Durante la conferencia de prensa que encabezaron este viernes Manuel Adorni, Luis Caputo y Alejandra Monteoliva en Casa Rosada, una pregunta sobre si los funcionarios “cobran sobresueldos” alteró el clima del encuentro y terminó sin respuesta oficial. La escena se produjo después de las exposiciones sobre el Súper RIGI y un tema de seguridad, y volvió a desviar la atención hacia un terreno incómodo para el oficialismo.
La interrupción llegó cuando uno de los periodistas acreditados amplió sus consultas y preguntó si alguno de los tres había recibido sobresueldos durante esta gestión. Adorni tomó la palabra de inmediato y marcó que la conferencia sería de “agenda cerrada”, con el argumento de que los ministros habían sido convocados para hablar solo de los temas expuestos. Caputo y Monteoliva no contestaron sobre ese punto.

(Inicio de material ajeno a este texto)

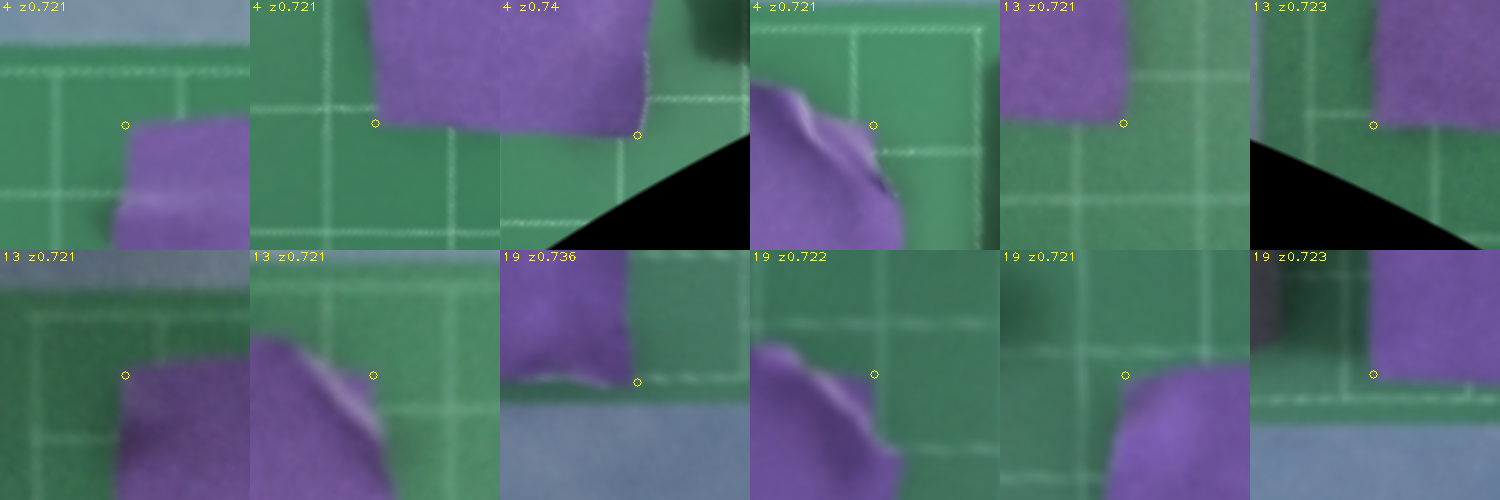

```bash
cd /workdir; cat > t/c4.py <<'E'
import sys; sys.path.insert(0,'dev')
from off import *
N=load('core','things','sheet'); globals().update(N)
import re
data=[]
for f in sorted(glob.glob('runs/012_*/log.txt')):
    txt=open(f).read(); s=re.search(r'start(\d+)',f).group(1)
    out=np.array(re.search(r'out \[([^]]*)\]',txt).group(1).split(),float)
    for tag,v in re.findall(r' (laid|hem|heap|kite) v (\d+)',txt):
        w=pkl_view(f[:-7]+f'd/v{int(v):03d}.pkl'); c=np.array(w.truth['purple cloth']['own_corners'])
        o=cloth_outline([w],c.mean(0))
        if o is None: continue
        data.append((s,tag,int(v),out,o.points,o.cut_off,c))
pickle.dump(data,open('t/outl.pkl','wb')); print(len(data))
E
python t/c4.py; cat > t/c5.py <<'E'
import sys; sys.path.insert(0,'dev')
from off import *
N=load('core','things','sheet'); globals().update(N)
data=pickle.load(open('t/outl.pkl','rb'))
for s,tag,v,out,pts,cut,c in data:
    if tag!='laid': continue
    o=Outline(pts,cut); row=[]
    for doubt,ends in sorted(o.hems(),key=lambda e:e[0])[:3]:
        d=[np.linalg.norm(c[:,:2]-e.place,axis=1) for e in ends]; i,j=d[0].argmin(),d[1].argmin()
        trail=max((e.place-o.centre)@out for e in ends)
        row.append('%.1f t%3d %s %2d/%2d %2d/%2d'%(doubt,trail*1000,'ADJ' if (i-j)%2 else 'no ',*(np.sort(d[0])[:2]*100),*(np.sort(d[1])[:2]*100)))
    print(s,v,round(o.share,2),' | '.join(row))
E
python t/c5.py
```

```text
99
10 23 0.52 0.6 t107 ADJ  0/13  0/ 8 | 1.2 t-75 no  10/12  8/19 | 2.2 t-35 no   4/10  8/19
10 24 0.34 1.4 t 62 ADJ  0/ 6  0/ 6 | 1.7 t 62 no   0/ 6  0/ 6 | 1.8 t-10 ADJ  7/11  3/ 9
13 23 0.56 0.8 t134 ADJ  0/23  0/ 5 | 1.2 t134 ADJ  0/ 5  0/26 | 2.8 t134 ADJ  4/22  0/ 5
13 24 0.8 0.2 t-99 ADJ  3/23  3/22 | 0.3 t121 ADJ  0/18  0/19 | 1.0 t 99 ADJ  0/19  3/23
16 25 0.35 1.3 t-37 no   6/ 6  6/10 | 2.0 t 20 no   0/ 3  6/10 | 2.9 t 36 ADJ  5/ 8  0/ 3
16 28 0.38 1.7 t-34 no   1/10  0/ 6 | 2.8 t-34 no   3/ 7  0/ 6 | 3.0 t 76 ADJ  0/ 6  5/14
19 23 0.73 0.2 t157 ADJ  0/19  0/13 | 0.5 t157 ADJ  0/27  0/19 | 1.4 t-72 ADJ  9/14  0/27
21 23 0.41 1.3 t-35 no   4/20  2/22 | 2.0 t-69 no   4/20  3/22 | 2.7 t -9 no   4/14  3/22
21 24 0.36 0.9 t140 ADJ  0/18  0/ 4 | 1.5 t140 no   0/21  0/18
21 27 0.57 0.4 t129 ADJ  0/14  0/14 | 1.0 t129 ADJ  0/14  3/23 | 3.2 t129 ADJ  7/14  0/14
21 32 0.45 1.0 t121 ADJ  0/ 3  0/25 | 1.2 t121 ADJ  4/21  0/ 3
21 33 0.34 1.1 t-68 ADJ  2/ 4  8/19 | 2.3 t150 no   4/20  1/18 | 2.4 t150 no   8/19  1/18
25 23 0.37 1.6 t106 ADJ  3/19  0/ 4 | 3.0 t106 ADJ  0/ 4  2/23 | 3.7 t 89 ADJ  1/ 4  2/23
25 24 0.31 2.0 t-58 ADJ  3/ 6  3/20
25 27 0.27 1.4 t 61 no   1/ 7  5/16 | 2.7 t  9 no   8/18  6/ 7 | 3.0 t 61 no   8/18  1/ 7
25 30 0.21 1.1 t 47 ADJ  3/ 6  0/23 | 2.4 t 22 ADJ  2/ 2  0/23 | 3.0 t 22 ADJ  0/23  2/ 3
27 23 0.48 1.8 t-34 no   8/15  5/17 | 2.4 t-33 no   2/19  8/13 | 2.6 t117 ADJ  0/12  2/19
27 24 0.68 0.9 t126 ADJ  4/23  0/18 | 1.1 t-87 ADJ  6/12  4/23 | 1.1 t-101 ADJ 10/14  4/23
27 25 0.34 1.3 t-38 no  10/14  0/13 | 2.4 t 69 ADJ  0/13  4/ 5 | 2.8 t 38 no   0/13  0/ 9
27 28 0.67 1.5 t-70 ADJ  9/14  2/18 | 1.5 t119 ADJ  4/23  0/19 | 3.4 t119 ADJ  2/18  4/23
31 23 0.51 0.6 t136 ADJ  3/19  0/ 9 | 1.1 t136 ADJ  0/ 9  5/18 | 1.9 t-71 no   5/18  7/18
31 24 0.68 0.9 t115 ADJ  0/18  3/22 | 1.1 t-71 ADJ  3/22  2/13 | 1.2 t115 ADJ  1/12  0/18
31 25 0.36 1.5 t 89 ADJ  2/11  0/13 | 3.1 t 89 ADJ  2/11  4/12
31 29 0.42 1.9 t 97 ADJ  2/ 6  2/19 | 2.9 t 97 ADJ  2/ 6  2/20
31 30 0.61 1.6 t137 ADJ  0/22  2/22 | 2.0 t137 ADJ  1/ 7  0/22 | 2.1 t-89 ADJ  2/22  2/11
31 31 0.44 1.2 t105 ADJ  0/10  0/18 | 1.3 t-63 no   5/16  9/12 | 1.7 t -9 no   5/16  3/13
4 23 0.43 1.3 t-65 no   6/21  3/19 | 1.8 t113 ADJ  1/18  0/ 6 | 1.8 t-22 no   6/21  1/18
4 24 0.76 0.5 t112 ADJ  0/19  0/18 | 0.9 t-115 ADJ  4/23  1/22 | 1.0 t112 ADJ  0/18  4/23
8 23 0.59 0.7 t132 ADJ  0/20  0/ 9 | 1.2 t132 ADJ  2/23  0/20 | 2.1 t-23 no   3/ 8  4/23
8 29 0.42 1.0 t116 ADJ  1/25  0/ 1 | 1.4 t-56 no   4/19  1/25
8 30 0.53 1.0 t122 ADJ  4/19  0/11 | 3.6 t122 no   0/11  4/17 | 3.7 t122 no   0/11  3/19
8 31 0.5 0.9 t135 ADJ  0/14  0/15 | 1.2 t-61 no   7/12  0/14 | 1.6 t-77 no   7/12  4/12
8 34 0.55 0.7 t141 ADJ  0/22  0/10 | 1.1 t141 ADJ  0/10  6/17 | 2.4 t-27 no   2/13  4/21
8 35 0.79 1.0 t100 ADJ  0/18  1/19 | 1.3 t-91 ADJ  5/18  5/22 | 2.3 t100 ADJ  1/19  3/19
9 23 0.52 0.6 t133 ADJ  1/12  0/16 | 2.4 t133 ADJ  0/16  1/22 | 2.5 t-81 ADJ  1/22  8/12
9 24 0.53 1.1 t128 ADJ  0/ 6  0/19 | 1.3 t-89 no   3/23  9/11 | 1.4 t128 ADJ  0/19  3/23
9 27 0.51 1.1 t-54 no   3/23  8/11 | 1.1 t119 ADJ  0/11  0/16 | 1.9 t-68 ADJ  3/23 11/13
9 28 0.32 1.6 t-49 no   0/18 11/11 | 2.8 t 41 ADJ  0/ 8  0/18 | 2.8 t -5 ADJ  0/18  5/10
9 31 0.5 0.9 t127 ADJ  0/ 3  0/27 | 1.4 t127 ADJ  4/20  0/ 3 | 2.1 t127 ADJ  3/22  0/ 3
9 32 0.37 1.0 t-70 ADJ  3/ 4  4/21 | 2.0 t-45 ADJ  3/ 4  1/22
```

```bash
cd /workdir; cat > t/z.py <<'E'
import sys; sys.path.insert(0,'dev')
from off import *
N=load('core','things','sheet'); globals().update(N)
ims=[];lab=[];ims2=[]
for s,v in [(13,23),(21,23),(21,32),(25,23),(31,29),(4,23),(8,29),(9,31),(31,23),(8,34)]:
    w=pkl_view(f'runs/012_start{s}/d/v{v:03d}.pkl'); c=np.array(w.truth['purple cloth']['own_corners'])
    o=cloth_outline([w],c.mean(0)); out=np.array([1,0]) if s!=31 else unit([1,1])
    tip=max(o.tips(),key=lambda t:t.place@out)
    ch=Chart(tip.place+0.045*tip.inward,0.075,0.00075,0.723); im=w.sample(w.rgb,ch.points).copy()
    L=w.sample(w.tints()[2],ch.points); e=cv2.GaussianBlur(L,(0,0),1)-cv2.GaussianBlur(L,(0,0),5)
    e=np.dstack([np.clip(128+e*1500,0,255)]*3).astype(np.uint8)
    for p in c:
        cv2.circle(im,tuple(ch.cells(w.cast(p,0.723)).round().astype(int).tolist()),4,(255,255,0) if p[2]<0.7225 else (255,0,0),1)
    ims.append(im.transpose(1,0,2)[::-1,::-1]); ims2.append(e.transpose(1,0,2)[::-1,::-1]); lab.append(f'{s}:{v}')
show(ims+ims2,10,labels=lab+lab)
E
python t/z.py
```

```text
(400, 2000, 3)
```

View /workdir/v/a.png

El episodio tuvo impacto político inmediato porque se dio en medio de las preguntas que ya rodean a Adorni por su situación patrimonial. En la Casa Rosada buscan evitar que ese frente siga contaminando el resto de la agenda oficial, pero la escena mostró otra vez la dificultad del Gobierno para encapsular el tema y devolver la discusión a los anuncios de gestión.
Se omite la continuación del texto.